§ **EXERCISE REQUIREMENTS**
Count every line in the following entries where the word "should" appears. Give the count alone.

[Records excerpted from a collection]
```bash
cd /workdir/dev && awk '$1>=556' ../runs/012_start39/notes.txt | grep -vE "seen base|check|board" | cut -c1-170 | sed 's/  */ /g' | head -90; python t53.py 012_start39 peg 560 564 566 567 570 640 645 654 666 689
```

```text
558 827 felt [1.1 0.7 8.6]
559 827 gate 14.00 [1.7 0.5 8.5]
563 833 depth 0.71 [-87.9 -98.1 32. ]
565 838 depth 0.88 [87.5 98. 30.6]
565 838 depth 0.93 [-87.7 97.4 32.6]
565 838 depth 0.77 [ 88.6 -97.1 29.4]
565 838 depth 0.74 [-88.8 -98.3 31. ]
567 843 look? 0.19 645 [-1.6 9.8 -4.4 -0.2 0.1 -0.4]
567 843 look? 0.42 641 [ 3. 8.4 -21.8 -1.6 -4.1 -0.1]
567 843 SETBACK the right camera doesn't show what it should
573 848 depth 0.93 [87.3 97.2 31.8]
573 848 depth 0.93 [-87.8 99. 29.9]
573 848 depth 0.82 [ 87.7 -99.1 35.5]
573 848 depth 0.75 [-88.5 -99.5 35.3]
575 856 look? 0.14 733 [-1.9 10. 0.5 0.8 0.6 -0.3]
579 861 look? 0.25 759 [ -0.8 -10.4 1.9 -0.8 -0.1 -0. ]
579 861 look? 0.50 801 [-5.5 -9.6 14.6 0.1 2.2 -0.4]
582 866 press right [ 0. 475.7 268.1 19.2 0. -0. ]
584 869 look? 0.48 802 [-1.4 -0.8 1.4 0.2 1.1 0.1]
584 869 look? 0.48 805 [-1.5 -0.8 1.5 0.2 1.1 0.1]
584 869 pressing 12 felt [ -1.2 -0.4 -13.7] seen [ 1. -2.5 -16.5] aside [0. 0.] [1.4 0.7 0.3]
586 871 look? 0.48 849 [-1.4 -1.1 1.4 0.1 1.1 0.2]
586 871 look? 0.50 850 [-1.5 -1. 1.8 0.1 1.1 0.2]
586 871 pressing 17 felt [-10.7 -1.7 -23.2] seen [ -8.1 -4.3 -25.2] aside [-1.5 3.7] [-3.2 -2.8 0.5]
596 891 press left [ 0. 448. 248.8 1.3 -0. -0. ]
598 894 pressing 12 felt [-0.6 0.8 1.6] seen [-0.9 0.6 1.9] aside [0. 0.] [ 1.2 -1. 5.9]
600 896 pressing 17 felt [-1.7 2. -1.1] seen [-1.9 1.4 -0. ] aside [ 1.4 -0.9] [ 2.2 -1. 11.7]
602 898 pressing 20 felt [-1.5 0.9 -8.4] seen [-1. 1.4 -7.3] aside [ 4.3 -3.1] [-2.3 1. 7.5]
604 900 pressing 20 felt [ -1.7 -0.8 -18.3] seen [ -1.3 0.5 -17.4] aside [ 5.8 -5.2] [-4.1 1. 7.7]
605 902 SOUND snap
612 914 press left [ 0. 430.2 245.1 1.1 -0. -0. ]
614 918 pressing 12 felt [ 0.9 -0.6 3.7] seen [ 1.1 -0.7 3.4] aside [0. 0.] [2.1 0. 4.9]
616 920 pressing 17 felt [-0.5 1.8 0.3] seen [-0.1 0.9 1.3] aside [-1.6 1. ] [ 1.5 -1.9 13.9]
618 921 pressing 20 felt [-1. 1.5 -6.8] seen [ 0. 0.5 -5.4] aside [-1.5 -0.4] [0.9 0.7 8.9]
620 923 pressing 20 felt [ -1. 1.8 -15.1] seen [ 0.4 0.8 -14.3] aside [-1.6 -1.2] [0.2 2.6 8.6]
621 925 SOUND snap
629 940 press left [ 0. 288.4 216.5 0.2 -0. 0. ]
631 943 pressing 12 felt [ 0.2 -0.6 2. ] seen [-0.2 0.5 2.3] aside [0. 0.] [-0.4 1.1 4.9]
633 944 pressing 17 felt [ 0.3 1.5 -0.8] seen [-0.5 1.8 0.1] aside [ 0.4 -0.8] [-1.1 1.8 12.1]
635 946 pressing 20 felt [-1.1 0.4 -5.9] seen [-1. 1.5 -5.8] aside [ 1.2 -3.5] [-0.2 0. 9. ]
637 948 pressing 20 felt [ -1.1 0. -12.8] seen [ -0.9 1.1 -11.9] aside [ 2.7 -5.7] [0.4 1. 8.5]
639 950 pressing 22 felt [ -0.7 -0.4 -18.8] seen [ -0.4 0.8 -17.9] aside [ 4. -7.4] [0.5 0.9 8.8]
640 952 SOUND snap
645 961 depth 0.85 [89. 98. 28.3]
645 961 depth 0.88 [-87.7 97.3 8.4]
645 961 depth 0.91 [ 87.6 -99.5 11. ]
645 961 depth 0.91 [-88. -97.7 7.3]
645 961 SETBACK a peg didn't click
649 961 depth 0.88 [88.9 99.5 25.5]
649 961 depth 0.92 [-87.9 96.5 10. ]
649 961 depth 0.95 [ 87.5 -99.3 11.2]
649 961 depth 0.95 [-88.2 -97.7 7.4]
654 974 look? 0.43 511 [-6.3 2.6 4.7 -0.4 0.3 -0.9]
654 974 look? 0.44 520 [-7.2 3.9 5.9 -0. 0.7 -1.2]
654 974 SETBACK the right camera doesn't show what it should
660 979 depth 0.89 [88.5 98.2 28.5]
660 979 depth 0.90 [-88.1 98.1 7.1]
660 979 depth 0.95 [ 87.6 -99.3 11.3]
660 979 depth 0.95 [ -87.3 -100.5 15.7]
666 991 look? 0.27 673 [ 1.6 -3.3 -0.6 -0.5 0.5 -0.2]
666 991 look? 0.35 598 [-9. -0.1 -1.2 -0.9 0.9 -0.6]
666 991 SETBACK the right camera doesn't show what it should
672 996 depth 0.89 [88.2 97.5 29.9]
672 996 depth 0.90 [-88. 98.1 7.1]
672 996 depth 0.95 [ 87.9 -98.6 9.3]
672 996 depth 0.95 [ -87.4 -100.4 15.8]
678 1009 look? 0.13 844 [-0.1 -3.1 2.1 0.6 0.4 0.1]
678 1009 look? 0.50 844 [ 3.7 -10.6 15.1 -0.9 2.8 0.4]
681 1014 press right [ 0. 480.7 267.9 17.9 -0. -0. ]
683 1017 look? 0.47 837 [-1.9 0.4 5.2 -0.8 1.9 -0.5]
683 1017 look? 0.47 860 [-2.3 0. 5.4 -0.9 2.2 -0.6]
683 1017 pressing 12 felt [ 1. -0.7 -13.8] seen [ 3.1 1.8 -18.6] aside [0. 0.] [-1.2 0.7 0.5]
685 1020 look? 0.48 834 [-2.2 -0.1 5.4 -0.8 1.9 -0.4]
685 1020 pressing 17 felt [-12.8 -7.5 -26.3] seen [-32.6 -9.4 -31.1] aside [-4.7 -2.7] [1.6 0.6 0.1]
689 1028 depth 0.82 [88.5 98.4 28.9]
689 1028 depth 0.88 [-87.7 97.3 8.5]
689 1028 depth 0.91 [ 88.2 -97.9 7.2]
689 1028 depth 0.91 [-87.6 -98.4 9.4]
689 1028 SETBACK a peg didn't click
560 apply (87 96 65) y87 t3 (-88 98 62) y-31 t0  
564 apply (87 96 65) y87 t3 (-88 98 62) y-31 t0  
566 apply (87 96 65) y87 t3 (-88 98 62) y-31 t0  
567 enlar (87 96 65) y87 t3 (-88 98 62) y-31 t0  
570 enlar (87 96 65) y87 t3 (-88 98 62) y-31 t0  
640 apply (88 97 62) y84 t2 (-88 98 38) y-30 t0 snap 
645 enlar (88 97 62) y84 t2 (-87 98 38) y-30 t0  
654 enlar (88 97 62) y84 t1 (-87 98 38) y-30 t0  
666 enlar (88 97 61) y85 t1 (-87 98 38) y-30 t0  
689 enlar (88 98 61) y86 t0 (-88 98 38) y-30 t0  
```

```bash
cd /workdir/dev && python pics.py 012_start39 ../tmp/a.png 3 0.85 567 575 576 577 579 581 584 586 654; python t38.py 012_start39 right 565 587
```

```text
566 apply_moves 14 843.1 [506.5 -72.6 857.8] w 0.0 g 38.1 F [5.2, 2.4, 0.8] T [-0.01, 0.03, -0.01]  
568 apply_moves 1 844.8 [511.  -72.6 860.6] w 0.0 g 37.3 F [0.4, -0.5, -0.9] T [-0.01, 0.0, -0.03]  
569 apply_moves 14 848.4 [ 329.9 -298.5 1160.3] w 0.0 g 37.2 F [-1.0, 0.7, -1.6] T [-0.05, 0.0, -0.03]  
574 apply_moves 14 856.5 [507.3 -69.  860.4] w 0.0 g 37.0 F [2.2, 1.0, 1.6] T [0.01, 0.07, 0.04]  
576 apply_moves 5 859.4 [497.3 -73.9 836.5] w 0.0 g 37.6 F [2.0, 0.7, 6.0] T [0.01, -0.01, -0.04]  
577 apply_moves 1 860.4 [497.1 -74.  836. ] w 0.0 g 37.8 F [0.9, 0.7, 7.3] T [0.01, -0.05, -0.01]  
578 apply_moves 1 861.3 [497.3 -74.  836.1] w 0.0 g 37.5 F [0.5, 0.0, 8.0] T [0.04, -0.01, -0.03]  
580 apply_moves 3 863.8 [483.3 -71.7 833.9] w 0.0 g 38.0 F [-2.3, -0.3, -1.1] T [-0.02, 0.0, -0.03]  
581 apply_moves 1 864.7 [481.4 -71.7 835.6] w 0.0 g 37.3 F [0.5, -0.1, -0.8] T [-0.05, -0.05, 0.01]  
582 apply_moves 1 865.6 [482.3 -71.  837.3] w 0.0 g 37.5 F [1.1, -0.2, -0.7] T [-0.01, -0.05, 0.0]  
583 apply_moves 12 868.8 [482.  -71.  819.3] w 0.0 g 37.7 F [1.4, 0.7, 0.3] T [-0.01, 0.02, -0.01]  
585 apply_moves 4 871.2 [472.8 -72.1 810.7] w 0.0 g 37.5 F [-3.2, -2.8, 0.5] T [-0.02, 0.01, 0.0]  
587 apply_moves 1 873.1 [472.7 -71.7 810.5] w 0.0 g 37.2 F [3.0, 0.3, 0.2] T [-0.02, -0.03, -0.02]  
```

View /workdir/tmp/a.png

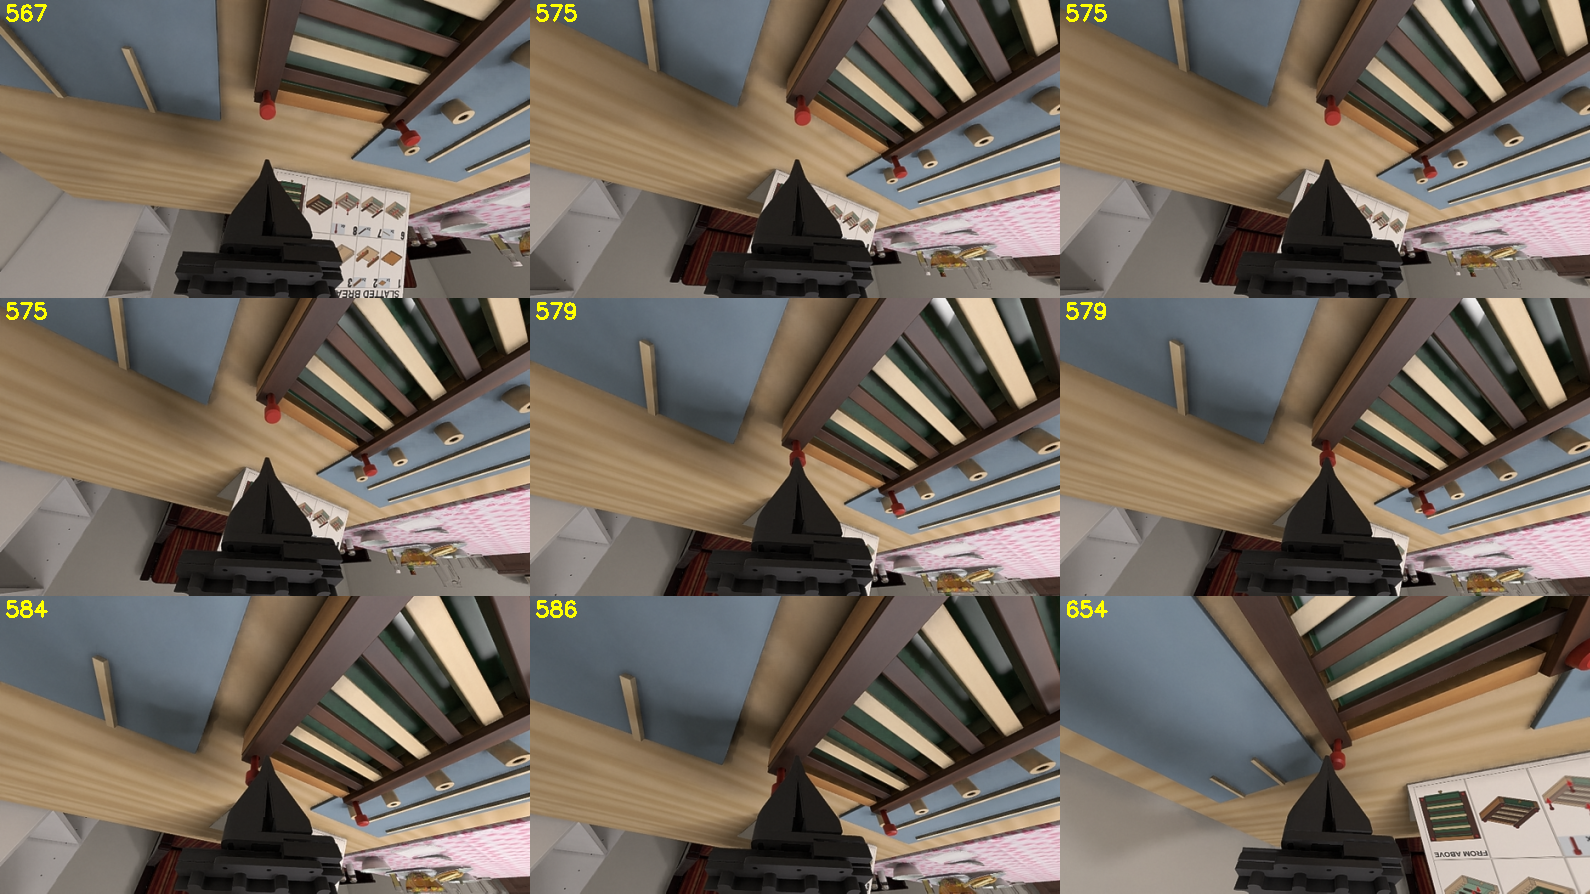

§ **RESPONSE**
3